Ведь Я снисхожу на вашу маленькую Землю от тех Престолов, где зиждятся творила Слов, неужели ты думаешь, дерзновенный и фамильярный, что Слова рождаются на Земле? Да знаешь ли ты, какая могучая, чудесная сила в них, что они способны не только сооружать вещественное мироздание, но и разрушать его? Световые потоки лучистой энергии, электронные невидимые стрелы, пронизывающие пространства галактик во всех направлениях, взрывающиеся и уже давно взорвавшиеся звезды в системе Большого Взрыва, само вещество вселенской взрывчатки, неистово и мгновенно сгорающее в продолжение какого-то миллиарда лет земного времени, — все это порождено Словом, в себе имеет его состав. Так неужели ты смеешь дерзко полагать, что у тебя есть твои слова, безумец ты этакий? Тебе хочется высказать обиду по тому поводу, что жизнь твоя заканчивается, и, стало быть, уже скоро Я перестану производить доставку слов тебе для написания романов — о дерзкий и неблагодарный!

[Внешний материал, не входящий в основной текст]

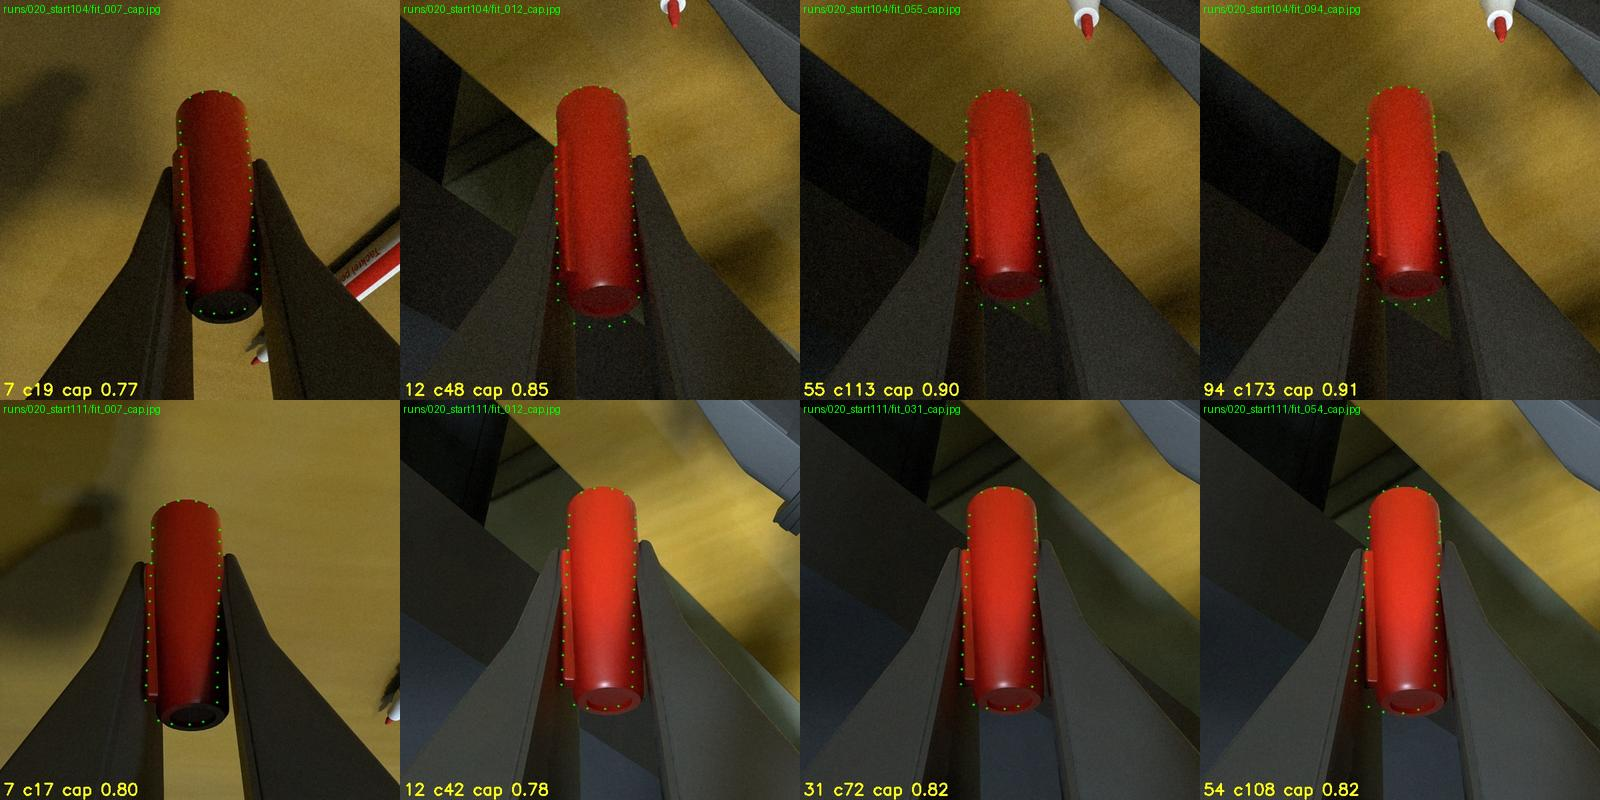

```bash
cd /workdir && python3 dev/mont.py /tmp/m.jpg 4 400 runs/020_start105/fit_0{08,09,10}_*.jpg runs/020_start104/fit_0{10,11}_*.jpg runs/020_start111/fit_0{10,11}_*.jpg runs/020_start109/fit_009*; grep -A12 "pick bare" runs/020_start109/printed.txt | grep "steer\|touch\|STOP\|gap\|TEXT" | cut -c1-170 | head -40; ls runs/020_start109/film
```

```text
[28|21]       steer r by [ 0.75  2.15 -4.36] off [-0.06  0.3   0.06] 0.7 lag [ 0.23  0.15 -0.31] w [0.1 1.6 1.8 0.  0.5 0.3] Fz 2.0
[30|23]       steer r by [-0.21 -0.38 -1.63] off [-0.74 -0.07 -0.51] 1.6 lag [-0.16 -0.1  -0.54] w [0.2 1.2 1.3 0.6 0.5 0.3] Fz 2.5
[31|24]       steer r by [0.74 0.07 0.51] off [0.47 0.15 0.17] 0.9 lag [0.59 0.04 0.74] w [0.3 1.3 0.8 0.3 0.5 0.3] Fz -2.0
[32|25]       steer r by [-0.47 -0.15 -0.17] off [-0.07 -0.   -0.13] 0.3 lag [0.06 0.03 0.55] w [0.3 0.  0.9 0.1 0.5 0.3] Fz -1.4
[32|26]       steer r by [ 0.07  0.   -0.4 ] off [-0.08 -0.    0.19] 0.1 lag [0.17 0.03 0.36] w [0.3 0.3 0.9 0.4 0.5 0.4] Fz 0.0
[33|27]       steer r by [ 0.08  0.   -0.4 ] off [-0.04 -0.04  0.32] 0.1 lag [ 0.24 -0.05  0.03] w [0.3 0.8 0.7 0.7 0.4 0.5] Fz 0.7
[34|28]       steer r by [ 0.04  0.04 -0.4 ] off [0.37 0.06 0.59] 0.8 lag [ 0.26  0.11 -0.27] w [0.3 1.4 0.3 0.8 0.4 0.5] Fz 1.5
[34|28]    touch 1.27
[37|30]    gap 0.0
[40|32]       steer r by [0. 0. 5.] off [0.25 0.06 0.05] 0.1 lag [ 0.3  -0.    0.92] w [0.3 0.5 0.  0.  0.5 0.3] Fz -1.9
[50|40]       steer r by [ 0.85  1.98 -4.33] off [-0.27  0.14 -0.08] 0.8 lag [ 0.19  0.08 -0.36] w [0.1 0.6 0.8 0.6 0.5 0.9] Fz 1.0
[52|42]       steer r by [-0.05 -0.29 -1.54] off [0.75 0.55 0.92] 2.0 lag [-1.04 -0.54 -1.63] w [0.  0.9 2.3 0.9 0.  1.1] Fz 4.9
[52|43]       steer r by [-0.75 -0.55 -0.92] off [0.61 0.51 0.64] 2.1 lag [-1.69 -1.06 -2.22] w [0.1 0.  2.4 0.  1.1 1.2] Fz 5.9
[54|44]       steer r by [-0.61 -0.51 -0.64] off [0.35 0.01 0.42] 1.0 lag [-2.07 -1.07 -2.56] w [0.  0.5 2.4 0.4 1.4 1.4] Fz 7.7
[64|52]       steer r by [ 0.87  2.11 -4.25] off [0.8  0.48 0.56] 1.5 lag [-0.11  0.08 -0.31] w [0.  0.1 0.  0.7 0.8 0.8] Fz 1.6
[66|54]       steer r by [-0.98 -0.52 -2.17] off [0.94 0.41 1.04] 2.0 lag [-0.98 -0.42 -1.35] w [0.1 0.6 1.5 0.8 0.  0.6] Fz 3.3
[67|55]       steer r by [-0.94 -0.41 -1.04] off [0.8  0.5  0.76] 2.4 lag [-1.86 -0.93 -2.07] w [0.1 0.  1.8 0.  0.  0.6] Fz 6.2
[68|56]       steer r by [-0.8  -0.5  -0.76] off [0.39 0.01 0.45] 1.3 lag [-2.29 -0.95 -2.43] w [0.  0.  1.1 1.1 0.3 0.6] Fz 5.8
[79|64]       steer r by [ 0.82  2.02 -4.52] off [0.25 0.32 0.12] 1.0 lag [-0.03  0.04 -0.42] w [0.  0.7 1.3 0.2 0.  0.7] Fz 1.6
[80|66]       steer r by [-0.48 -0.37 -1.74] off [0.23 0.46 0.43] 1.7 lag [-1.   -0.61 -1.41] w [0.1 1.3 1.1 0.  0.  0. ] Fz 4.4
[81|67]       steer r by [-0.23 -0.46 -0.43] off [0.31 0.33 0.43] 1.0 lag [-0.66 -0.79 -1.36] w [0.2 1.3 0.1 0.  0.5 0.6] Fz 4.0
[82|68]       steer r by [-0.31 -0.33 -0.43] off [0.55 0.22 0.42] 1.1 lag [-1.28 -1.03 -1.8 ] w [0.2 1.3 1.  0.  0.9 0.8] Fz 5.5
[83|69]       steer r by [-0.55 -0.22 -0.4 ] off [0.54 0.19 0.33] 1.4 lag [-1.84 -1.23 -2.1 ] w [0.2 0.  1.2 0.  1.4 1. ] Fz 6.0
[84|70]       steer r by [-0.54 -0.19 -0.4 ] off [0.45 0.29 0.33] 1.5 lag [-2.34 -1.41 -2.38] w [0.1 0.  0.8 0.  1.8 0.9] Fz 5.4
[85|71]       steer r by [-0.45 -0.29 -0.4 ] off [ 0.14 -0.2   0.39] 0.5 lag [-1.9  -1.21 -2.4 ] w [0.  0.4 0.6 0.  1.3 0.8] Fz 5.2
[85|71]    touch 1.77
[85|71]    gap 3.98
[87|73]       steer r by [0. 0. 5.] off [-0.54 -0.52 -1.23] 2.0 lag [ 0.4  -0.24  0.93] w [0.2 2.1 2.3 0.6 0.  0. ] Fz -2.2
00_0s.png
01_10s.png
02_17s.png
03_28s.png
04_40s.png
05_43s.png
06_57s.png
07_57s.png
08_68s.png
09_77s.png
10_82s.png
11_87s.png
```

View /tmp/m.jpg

Бунтовщик и тайный роптатель, скрывающий свой ропот в наборе смиренных слов — «старый кривой раб», «вольноотпущенник»… чем ты недоволен, кривой раб, а ну-ка, сколько тебе за твою коротенькую жизнь дано было написать романов, повестей и рассказов? ты что, совсем оборзел, приятель?

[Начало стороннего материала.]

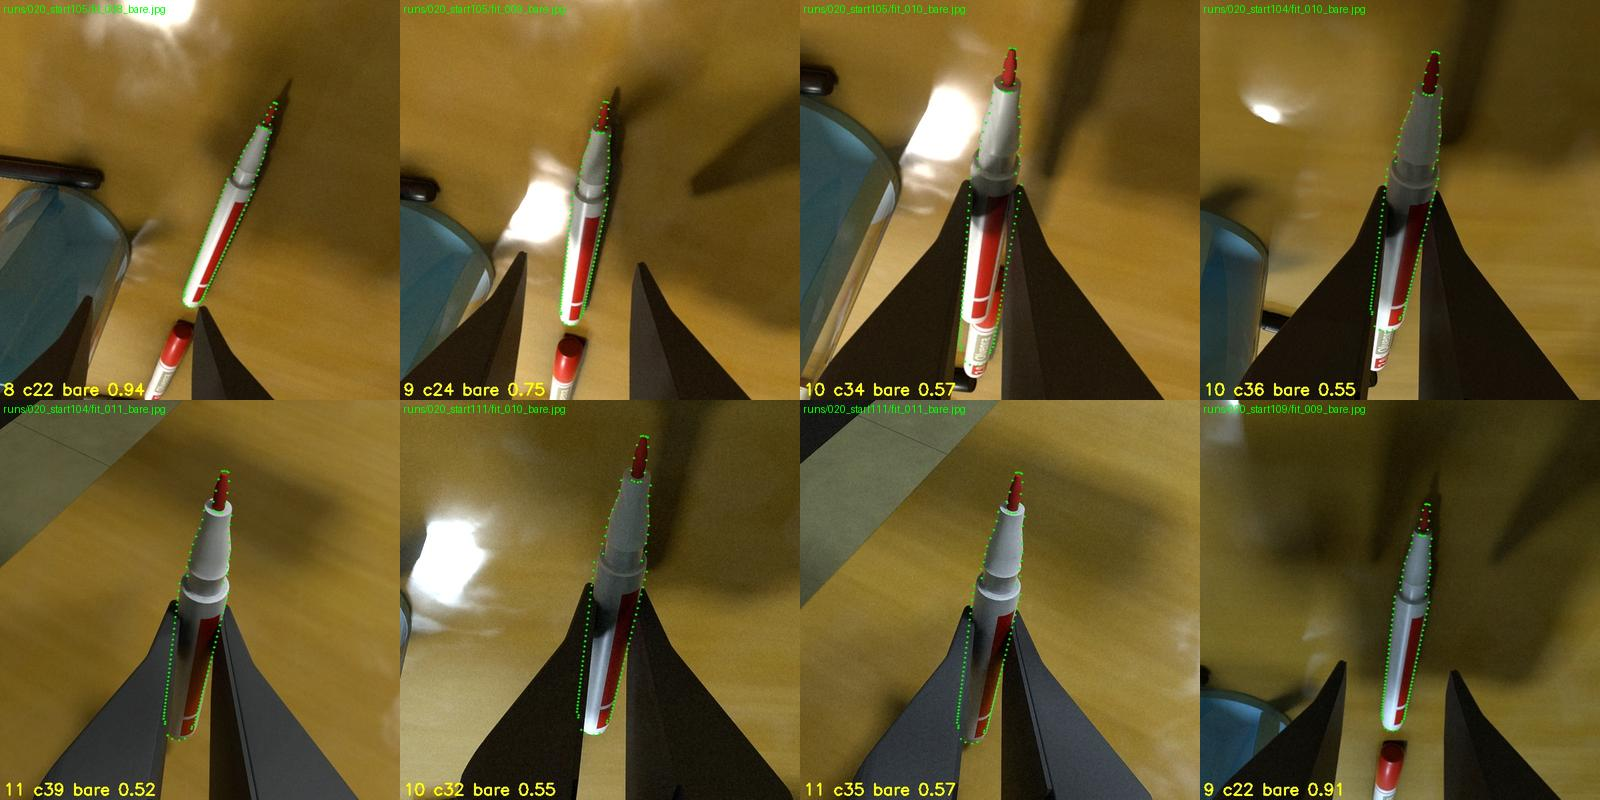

Сидишь тут, как сыч, удалившись от всех людей, не хочешь развлекать их, поучать их, смешить их, подбадривать в часы уныния, сеять в умы полезные знания, призывать к справедливости, к братской любви, к демократии, вести их к алтарю высшей гражданской свободы, бороться, в конце концов, за права обиженных национальных меньшинств. Что ты сотворил из тех несметных слов, которыми Я буквально поливал страницы твоих рукописей, как из крупнокалиберного пулемета? Какими шедеврами ты облагодетельствовал бедное и несчастное, по твоему уверенному разумению, неблагополучное человечество? Что ты сделал — насколько споспешествовало твое писательское мастерство делу возвращения человечества к изначальному счастью и благополучию Золотого Века? Молчишь, не отвечаешь? Что ты сумел сказать, используя мои дары, кроме того, что для тебя все хреново в этом мире, хотя он сам по себе неимоверно прекрасен? Ты прятал за чудесными комбинациями моих слов мелочность своего вселенского страха… Опомнись и покайся! Разве Я не открылся тебе и не привел тебя к пониманию того, что смерть есть и ее нет, поэтому смерти не надо бояться, — а ты по-прежнему боишься, дурачок. Ты бегаешь от нее, пытаясь удлинить расстояние между вами, а потом стараешься как-нибудь хитроумно замаскироваться, спрятаться от нее — вот и недавно, скомбинировав слова, ты объявил себя одним из персонажей своей книги, попытался укрыться в ней, а меня выдал, меня-то и выболтал. Теперь Я, выданный тобой и выболтанный, спровоцированный на то, чтобы из причины стать следствием, из охотника дичью, из таинственного умолчания вывалиться в высказанную пошлость ходячего мнения. Я больше не имею возможности помогать тебе скрытно, эзотерически, и дело вовсе не в том, что ты уже старый, заканчиваешь жить и что большие открытия человек делает в молодости, поэтому, мол, с моей стороны помощь тебе уже не прибудет. Иди и не оглядывайся в эту самую мою сторону, а направляйся-ка и дальше в сторону острова Ионы, Я же буду смотреть тебе вслед — и сам еще не знаю, как дальше поступлю с тобою, грешником.